O 21º torneio mundial de seleções promete levar nossa maluquice a um ponto crítico
O Brasil vai à Copa do Mundo da Rússia como quem se deita no divã. Que o país anda ruim da cabeça --e da alma-- já está claro há algum tempo, mas o 21º torneio mundial de seleções promete levar nossa maluquice a um ponto crítico.
Poucas vezes chegamos à Copa com uma equipe tão bem preparada, tão pronta a carregar com garbo a responsabilidade de favorita que a seleção pentacampeã carregaria de qualquer jeito, mesmo depois do 7 a 1 e ainda que fosse treinada por um Dunga da vida.

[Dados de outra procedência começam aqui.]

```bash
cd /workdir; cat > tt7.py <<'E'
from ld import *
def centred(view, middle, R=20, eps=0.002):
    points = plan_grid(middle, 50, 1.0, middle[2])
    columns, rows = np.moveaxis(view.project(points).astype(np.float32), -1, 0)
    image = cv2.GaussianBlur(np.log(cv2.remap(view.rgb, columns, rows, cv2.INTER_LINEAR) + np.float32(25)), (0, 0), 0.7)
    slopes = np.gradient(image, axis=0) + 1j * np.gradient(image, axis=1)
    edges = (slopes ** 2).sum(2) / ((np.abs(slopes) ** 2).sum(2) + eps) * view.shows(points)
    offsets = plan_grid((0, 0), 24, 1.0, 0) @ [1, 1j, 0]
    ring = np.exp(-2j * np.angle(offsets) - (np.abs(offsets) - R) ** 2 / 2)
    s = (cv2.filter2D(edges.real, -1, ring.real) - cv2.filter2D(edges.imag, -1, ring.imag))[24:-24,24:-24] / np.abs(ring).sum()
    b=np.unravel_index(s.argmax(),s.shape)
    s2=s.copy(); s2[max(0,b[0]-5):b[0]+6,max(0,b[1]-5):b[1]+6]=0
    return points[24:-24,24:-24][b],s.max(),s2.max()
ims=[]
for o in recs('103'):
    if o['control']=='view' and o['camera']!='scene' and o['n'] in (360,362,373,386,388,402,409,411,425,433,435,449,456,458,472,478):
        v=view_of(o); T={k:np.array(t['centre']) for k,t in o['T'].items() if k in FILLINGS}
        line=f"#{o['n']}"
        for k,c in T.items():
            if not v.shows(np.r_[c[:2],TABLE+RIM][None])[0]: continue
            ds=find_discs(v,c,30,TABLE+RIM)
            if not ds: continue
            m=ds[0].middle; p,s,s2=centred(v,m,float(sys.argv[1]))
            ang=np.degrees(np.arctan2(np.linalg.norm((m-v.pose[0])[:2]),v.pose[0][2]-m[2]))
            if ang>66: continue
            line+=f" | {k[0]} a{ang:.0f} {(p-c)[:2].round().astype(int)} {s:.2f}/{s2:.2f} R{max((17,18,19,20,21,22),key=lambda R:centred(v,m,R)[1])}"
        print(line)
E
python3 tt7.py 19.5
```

Ao mesmo tempo, nunca tantos de nós fomos tão hostis, rabugentos, inapetentes ou no mínimo cautelosos --pelo menos por ora-- diante da lendária amarelinha. "Isso nunca nos aconteceu antes", poderiam dizer incontáveis anti-Pachecos, caso estivessem envergonhados por negar fogo. Não estão: torcer contra é motivo de orgulho.
Ah, porque a camisa amarela virou "uniforme de fascista". Porque Neymar é mimado e tem falhas de caráter. Porque na CBF e na Fifa só dá corrupto. Porque os jogadores são milionários expatriados que não representam o país --por aí vai.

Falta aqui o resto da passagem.